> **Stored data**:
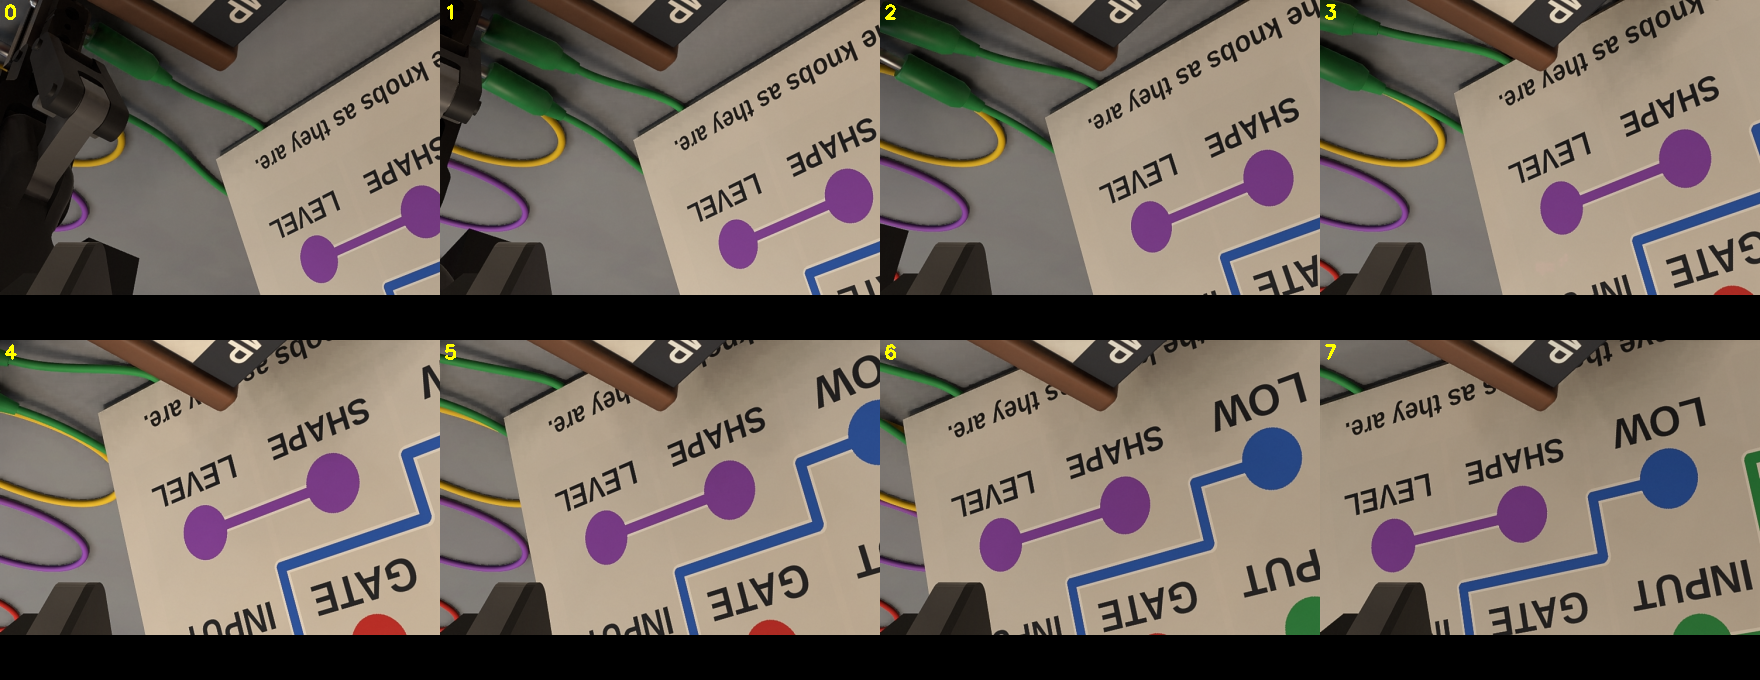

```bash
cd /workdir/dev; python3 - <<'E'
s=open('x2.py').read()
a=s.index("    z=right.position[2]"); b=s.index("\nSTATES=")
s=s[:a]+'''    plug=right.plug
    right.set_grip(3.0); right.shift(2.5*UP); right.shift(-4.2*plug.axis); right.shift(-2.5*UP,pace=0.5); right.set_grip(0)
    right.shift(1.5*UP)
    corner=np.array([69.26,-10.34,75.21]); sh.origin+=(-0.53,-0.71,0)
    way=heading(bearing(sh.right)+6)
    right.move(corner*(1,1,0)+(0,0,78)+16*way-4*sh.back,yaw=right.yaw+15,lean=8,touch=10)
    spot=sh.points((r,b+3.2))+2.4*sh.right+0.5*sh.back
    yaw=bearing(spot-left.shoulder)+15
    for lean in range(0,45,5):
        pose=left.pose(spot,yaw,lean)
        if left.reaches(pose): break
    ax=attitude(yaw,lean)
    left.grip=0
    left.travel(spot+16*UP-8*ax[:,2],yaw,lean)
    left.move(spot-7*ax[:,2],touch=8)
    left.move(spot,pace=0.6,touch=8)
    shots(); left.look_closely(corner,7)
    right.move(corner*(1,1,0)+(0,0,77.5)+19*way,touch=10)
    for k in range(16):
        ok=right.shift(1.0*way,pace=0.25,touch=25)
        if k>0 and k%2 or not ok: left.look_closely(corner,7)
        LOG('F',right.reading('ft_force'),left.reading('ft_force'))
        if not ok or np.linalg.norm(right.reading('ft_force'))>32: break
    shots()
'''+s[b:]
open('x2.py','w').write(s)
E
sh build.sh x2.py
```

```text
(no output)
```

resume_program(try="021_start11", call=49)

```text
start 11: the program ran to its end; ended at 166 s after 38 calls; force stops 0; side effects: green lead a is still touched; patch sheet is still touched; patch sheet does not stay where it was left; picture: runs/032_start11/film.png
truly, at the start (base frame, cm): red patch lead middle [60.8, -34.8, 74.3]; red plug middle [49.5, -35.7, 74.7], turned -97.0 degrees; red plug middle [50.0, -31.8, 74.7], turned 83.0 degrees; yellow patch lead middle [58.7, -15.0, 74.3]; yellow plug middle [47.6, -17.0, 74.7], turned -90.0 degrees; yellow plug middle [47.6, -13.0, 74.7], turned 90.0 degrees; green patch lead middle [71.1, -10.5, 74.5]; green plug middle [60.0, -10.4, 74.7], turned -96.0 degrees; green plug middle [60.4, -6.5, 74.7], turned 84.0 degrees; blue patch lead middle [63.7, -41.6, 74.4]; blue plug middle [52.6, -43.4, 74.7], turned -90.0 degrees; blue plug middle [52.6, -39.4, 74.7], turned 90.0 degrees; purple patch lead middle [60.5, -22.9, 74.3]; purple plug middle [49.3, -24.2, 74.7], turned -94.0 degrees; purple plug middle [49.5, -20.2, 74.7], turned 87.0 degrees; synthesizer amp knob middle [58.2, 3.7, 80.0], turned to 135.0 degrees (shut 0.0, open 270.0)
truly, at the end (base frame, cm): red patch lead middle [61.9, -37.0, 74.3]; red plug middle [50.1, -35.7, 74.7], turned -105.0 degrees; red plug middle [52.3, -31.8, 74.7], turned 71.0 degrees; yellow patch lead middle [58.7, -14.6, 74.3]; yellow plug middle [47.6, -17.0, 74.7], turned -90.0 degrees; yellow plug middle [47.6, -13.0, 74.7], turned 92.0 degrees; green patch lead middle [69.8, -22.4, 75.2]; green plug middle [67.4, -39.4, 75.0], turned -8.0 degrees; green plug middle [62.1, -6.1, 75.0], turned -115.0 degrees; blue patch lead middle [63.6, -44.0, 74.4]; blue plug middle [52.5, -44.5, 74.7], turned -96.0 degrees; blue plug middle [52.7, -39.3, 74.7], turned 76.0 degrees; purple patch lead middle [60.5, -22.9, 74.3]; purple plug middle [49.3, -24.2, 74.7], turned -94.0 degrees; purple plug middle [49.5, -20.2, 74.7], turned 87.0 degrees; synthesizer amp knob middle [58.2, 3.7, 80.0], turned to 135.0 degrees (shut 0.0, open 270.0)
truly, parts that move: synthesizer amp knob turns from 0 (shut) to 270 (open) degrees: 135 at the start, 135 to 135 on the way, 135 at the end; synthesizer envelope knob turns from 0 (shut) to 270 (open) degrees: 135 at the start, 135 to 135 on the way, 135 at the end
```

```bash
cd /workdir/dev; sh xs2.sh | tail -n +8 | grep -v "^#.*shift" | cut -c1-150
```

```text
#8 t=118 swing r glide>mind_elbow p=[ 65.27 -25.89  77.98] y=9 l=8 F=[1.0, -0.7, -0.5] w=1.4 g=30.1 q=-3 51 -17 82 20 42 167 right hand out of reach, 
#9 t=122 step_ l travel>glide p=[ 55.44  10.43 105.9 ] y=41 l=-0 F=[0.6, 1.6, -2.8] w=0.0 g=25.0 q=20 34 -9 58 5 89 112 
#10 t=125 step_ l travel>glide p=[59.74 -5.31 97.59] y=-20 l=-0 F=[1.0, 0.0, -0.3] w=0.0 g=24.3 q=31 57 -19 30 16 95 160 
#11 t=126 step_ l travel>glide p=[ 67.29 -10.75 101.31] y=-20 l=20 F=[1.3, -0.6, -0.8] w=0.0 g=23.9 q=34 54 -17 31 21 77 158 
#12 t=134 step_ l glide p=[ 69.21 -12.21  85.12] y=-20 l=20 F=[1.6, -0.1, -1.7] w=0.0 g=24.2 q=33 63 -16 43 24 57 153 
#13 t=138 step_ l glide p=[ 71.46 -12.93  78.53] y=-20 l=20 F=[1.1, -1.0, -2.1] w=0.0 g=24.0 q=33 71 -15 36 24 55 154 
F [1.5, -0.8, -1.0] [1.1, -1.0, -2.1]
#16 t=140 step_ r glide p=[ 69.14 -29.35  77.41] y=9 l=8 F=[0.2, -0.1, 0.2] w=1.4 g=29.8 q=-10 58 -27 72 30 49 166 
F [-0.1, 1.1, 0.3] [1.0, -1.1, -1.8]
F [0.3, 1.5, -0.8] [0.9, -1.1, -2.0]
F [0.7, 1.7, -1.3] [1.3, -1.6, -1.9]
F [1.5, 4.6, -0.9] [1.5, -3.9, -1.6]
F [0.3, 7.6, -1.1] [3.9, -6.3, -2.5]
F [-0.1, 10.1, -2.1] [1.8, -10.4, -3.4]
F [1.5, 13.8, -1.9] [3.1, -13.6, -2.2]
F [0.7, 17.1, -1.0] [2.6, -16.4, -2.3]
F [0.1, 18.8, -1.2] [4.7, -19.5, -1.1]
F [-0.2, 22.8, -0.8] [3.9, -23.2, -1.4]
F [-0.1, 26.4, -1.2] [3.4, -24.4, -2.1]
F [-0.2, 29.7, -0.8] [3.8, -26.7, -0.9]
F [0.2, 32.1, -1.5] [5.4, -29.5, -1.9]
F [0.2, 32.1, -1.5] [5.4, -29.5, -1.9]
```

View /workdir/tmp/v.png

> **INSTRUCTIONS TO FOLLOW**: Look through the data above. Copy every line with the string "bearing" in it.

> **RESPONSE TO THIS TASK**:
    way=heading(bearing(sh.right)+6)
    yaw=bearing(spot-left.shoulder)+15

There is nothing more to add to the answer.